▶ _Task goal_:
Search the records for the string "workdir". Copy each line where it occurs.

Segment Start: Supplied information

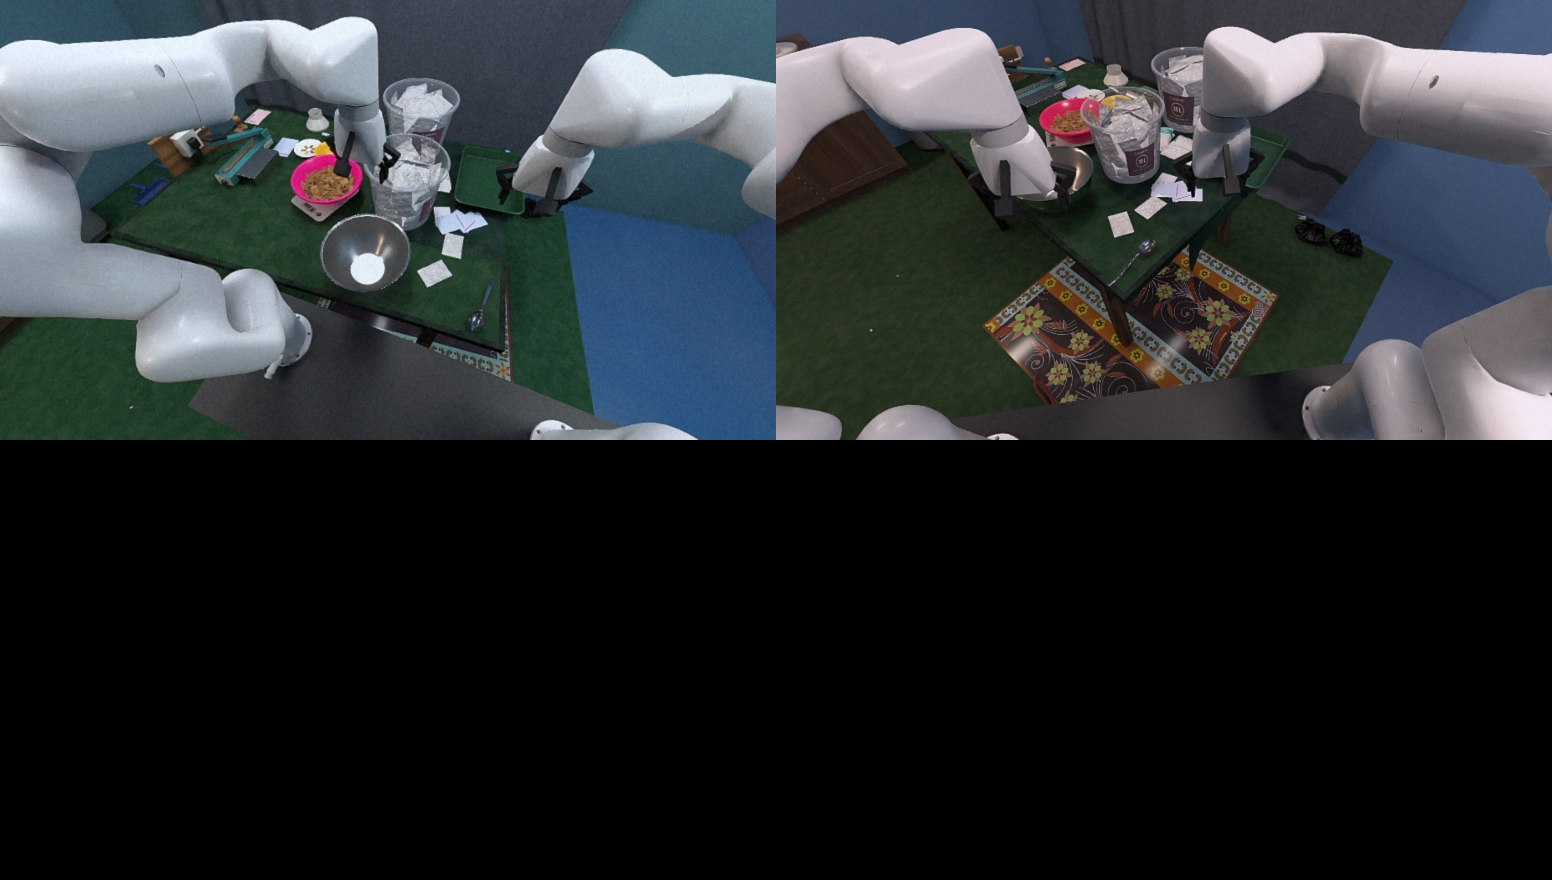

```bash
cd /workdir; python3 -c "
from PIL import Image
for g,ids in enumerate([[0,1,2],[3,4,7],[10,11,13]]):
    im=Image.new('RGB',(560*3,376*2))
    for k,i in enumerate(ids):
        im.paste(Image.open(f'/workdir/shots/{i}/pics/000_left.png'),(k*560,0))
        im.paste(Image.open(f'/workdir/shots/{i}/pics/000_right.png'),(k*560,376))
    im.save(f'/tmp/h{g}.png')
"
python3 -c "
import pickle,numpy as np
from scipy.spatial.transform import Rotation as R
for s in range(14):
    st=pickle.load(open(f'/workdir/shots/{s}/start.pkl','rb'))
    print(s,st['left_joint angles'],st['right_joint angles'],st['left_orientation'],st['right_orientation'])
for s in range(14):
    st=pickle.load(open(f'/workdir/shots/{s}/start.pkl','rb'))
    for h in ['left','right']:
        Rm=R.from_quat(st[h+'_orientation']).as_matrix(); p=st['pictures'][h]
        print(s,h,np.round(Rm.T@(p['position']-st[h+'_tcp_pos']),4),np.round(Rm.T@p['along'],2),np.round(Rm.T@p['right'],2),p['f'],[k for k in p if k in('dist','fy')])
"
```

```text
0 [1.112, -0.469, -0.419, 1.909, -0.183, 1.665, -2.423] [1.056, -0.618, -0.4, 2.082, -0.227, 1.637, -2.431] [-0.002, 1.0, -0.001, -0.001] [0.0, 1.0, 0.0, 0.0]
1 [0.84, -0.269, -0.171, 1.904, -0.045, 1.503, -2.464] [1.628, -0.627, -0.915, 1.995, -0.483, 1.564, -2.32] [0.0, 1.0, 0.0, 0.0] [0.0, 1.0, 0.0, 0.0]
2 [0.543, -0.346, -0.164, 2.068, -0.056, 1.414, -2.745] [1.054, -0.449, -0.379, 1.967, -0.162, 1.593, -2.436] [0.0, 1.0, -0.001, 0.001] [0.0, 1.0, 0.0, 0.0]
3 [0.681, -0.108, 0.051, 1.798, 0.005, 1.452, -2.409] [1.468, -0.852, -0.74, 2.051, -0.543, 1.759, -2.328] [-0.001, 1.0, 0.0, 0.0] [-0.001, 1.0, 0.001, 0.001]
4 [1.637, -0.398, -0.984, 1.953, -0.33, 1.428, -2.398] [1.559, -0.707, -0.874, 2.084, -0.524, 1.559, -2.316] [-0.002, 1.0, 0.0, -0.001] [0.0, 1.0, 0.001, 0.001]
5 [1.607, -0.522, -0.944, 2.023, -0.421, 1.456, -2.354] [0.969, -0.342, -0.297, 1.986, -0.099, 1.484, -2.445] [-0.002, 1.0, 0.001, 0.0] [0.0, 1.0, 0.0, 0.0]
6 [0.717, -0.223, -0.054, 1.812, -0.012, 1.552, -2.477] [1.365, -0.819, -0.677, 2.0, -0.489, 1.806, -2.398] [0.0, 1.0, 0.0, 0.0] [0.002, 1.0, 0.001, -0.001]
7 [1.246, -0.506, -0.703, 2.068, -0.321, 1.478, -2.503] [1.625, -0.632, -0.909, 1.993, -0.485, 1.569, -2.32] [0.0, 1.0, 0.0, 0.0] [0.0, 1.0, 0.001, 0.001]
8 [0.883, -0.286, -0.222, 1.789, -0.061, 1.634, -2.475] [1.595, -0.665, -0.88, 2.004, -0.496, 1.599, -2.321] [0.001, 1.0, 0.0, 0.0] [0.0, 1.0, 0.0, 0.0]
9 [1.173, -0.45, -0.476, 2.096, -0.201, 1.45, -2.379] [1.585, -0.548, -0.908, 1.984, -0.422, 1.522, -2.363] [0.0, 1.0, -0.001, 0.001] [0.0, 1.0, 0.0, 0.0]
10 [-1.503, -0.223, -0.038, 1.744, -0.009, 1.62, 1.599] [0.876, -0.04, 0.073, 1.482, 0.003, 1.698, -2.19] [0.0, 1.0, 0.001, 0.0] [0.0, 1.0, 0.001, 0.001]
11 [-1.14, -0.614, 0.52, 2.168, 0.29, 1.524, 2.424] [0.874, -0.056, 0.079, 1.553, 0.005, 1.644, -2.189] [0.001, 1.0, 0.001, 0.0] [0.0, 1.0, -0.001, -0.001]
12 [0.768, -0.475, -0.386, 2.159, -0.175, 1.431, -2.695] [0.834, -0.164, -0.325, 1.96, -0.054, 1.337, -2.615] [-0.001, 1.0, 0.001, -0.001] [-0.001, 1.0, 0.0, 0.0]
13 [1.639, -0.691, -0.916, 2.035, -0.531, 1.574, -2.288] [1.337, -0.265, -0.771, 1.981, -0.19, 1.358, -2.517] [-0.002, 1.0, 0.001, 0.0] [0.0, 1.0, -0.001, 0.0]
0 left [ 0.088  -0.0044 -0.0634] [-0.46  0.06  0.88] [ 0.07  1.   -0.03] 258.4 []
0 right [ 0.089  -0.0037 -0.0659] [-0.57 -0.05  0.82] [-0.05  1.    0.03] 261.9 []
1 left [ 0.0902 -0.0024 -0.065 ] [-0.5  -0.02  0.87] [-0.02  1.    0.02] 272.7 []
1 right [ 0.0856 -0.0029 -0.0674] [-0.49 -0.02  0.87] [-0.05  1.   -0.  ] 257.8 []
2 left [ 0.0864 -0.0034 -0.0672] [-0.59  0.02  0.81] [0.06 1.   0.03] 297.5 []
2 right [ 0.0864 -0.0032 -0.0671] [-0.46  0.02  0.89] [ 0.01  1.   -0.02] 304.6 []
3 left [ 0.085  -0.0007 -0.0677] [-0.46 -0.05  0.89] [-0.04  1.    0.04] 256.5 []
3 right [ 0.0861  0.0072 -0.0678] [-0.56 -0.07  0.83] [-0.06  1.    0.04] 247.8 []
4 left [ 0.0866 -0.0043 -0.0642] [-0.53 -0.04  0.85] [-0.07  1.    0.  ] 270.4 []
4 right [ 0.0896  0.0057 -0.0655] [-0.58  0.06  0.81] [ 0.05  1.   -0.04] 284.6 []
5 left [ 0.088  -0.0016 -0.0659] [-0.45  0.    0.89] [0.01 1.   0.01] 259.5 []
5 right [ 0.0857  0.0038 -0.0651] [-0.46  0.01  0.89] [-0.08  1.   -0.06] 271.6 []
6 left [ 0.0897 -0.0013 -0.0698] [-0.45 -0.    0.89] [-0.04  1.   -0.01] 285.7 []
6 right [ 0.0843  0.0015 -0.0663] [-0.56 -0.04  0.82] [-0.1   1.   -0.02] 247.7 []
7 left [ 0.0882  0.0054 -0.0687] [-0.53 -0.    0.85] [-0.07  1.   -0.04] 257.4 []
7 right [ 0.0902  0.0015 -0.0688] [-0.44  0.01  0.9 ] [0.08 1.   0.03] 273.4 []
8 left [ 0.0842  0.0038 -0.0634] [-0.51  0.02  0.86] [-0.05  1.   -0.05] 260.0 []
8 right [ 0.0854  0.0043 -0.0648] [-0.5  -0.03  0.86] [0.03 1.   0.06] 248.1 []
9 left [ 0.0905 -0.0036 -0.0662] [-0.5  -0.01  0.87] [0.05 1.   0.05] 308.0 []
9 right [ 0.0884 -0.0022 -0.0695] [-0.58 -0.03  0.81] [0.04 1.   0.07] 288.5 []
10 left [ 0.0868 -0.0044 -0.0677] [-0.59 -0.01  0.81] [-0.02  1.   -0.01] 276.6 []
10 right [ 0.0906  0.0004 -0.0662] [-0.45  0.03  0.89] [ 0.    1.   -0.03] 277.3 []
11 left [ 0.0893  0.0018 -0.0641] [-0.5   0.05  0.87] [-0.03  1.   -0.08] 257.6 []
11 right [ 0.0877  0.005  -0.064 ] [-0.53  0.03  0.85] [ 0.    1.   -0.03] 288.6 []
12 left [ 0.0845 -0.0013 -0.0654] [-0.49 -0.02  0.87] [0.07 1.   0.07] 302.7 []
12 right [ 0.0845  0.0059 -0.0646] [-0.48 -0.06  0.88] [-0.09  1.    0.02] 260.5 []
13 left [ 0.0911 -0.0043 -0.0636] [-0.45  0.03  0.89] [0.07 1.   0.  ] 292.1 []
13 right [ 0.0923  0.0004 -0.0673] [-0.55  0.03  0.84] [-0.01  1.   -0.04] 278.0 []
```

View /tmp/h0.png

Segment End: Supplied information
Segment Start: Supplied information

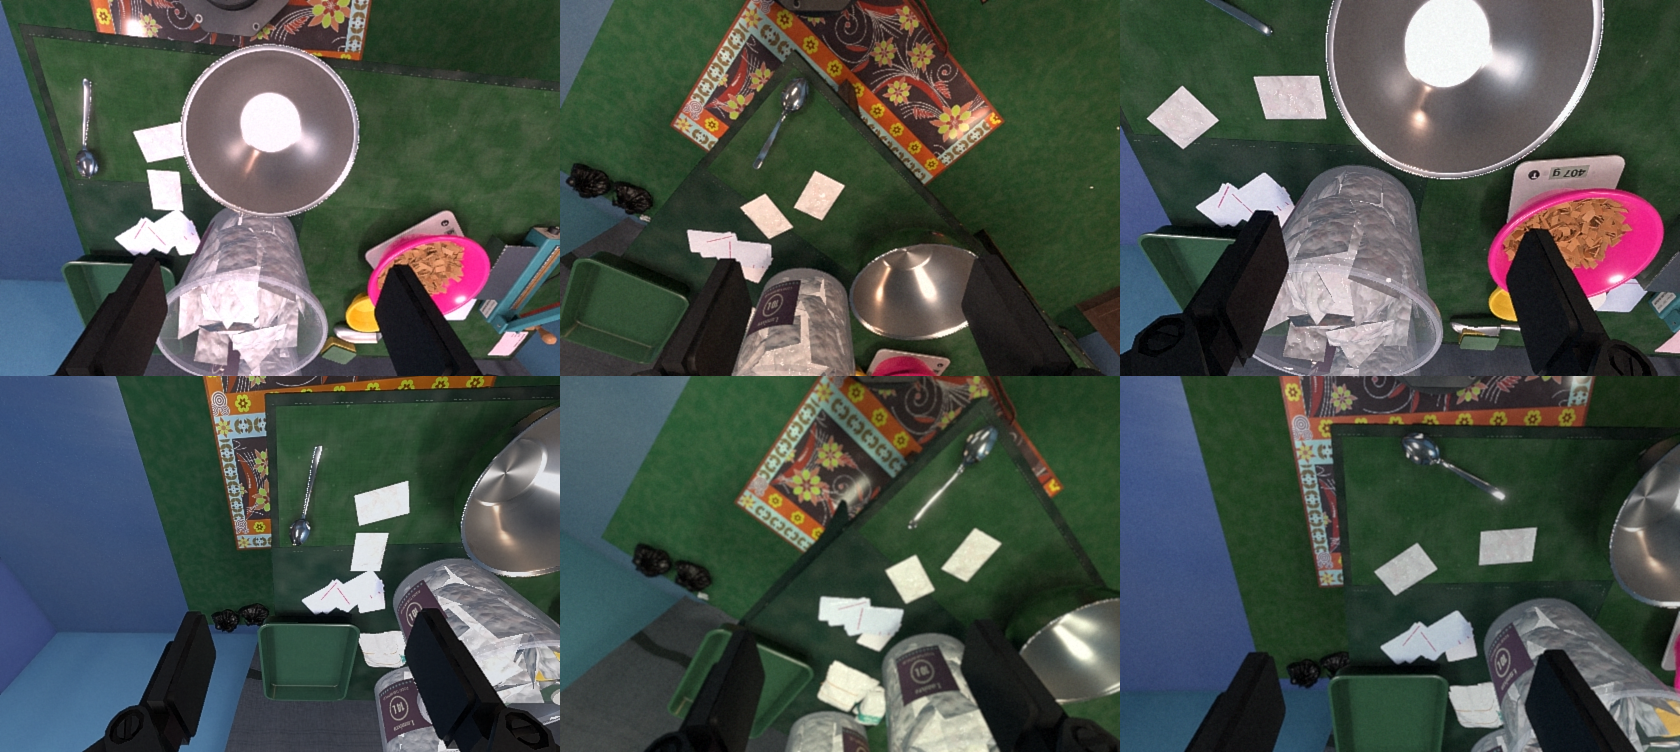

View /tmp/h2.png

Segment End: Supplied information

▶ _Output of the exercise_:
cd /workdir; python3 -c "
        im.paste(Image.open(f'/workdir/shots/{i}/pics/000_left.png'),(k*560,0))
        im.paste(Image.open(f'/workdir/shots/{i}/pics/000_right.png'),(k*560,376))
    st=pickle.load(open(f'/workdir/shots/{s}/start.pkl','rb'))
    st=pickle.load(open(f'/workdir/shots/{s}/start.pkl','rb'))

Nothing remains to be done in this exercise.